Question

The number of nails of a given length is normally distributed with a mean length of 5 in. and a standard deviation of 0.03 in. In a bag containing 120 nails, how many nails are between 4.97 in. long and 5.03 in. long?

Answer 1

[AI-generated answer — Bot GPT 3.5]

To solve this problem, we can use the properties of the normal distribution.

First, let's find the z-scores for the lower and upper limits. The z-score formula is:

z = (x - μ) / σ

where x is the observed value, μ is the mean, and σ is the standard deviation.

For the lower limit:
z1 = (4.97 - 5) / 0.03 = -1

For the upper limit:
z2 = (5.03 - 5) / 0.03 = 1

Next, we can use a standard normal distribution table or a calculator to find the probability of being within these two z-scores.

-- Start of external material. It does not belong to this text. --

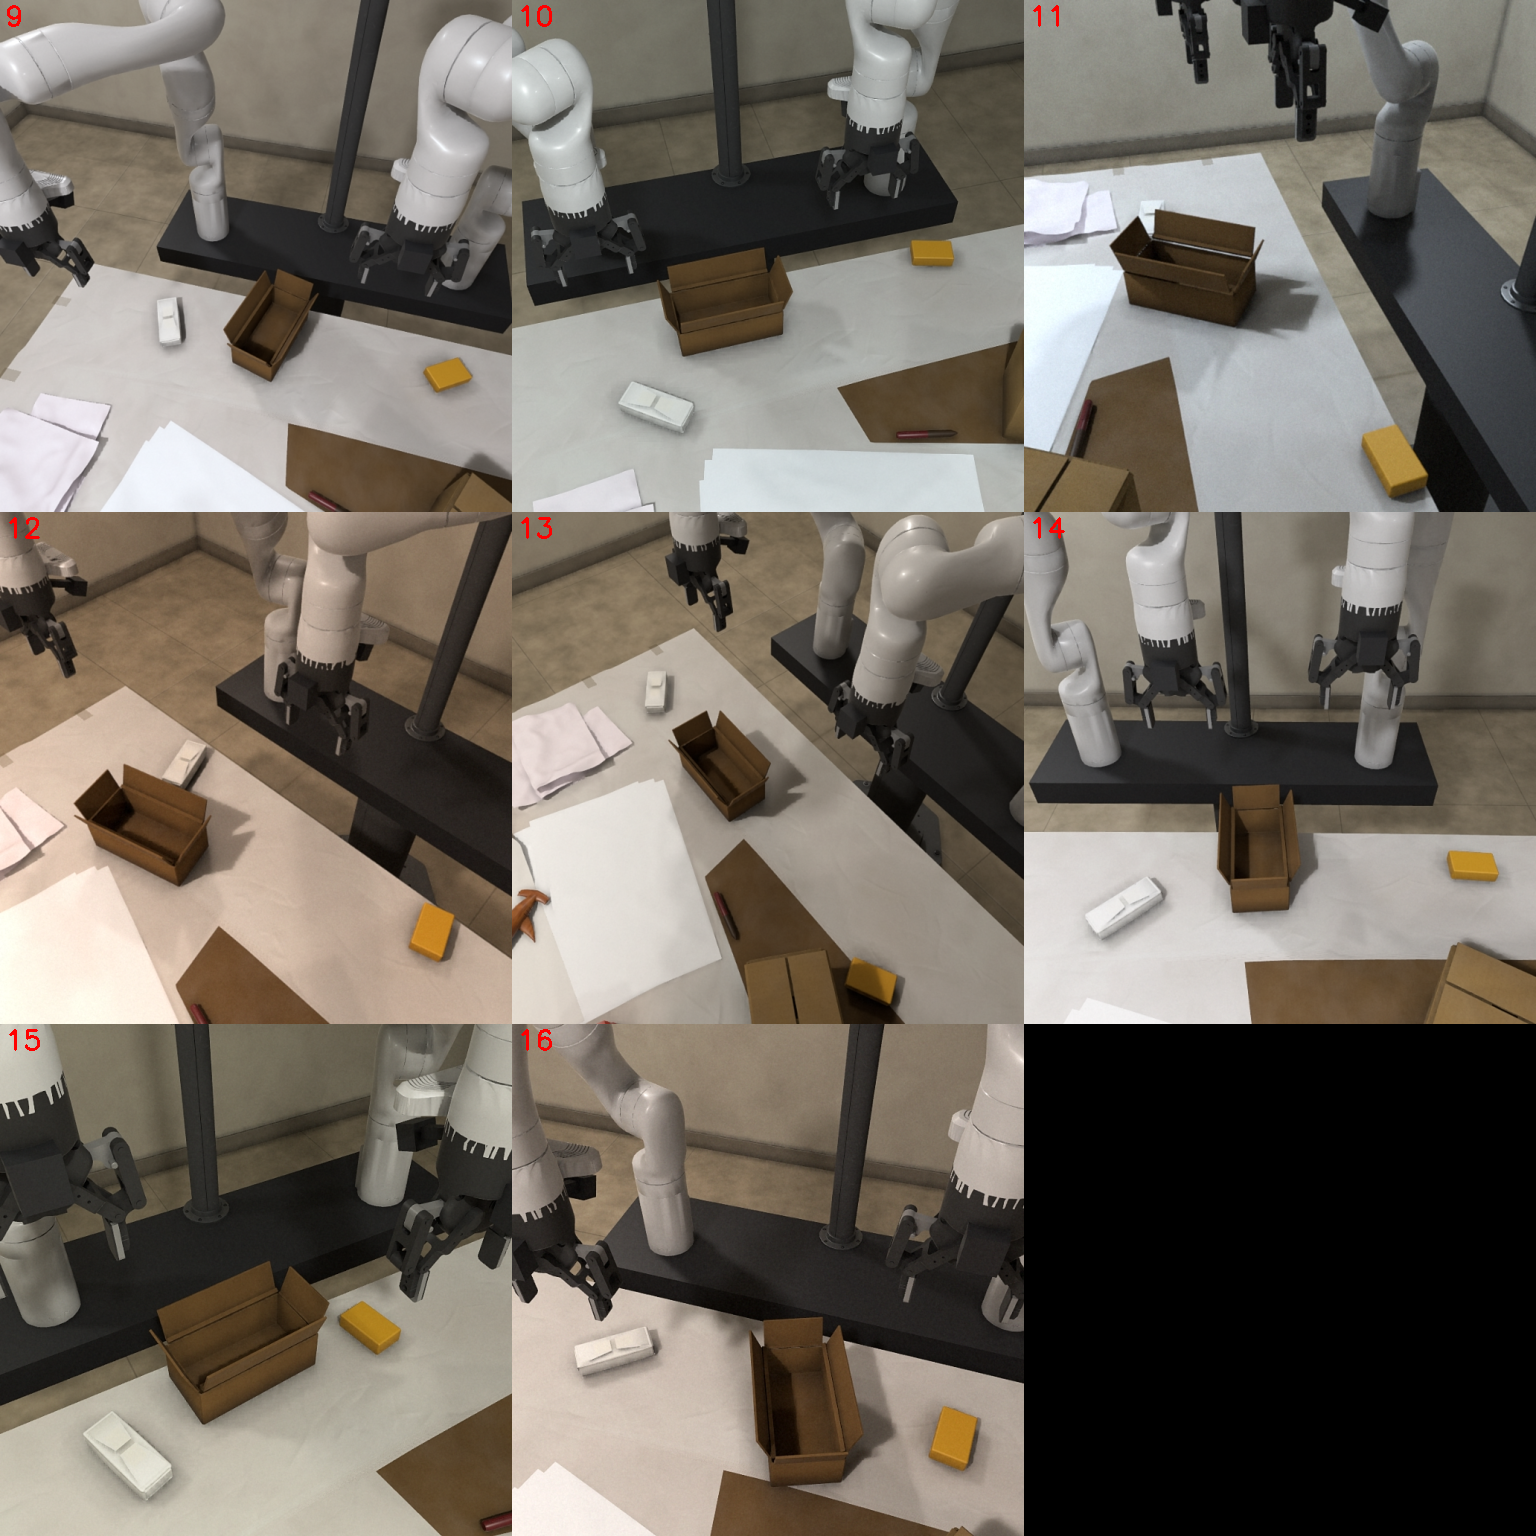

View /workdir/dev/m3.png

From the standard normal distribution table, we can find that the probability of being within -1 and 1 is approximately 0.6827.

So, the probability of a nail being between 4.97 in. and 5.03 in. long is 0.6827.

To find the absolute number of nails, we multiply this probability by the total number of nails in the bag:

Number of nails = probability * total number of nails
= 0.6827 * 120
≈ 81.92

Rounding to the nearest whole number, we can conclude that there are roughly 82 nails between 4.97 in. long and 5.03 in. long in the bag.